Front porch couple's refuge from the world

Wednesday, August 5, 1998

BY CLIFF RADEL
The Cincinnati Enquirer

A matched set of green rocking chairs sat side by side. Their occupants slowly rocked back and forth, creaking the floorboards of the shade-cooled porch.

A slight breeze played a lazy serenade on a set of wind chimes. One by one, the day's troubles floated away.

It was porch-time at the Cepluch house, site of this week's "Lunch with Cliff."

"Welcome to our 13th room," Vanessa Cepluch said. "Have a seat."

She pointed to a wicker chair. Her husband, David, nodded hello and kept on rocking.

Creeeeeak. Creeeeeak. Their chairs rocked in unison.

"From April through October, you can find us out here," Vanessa said.

The Cepluchs had a pizza waiting for this week's lunch. They meet here for their midday meal on their off days and any workdays both can make it home. It's the best place to talk about the things that matter.

Contentment found

Vanessa wanted to talk to me about the front porch that welcomes visitors to her 92-year-old home in Latonia. When she's out there, sitting and rocking, she feels totally contented.

"This is where I rewind," she said. "I get wound up easily. So I come out here to relax. "Rewind,' I call it."

Vanessa had the day off from Procter & Gamble Co. "I've worked downtown for 22 years," she said.

"I'm just a secretary," she added. "Nobody likes that word anymore. But that's what I am. I answer phones, make plane reservations. I'm 'Nessa, the secretary."

On this day, she was Vanessa of the front porch. There was no phone to answer. "I don't hear it if it rings." There were no modern inventions, radios or TVs in sight. The Cepluchs maintain their porch -- as well as their home's hardwood floors, woodwork and gleaming brass light fixtures -- as it was when the house was built in 1906.

"We talk about everything on the porch," Vanessa said. "It's our time alone together," David added.

Rocking together, they talk about the joys Vanessa's 16-year-old daughter, Jasmine, has given them. They discuss David's job prospects. He sold car parts until his job was downsized in June.

The Cepluchs talk a lot about the house they bought in 1994 from the grandchildren of the original owner. "You'll think I'm weird," Vanessa said. "But I always get choked up when we do."

She remembers growing up across the street from this house and "wondering what it would feel like to live there." Now she knows. "It feels like home."

Sometimes, David and Vanessa eat lunch in silence on their porch. "I can sit here and listen to the birds, look at my flowers or just watch the traffic go by," Vanessa said. "It makes everything bad go away. I just hope the neighborhood can stay the same so I can keep sitting on my front porch forever."

Last week, three Latonia kids were wounded during a drive-by shooting as they played on their front porch. The gunfire broke out 10 blocks from the Cepluchs' green rockers. The couple saw the Air Care helicopter land in a parking lot across the street from their porch.
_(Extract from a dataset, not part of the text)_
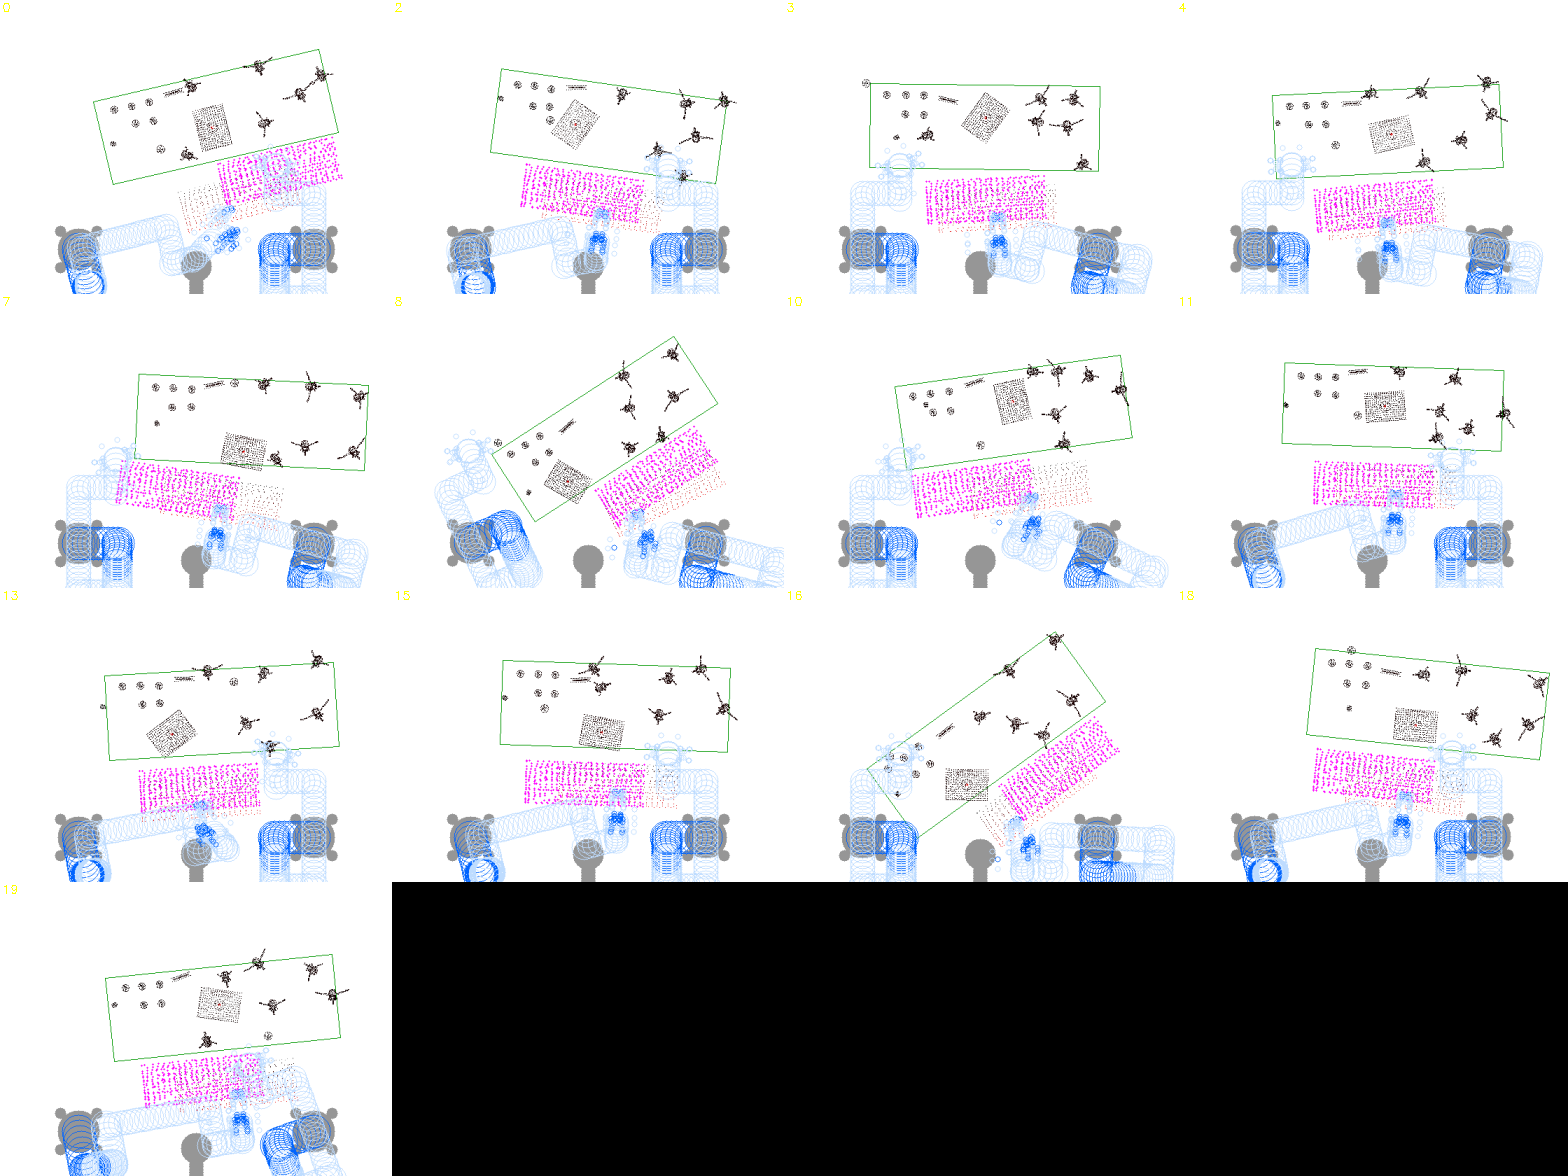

"I feel bad for those kids," Vanessa said. "I hope their sense of safety isn't gone. Latonia isn't a bad place. Late at night, it's really, really quiet."

Porch of peace

A flatbed truck loaded with sections of railroad tracks rumbled past as Vanessa spoke. Seconds later, the street was deserted, and we could hear two songs of summer, a locust's call and the clank of a bicycle chain.

"See how relaxing this is?" Vanessa said. "Everybody needs time to sit down and enjoy their surroundings."

From his corner rocker, David told of seeing the opposite. "People are too damned busy running around, spending their money. I don't know if porch-sitting is productive. But it sure is relaxing." Vanessa and David Cepluch may not make tons of money. Their house may be pushing 100.

But they know where they're content. They've found happiness right on their own front porch.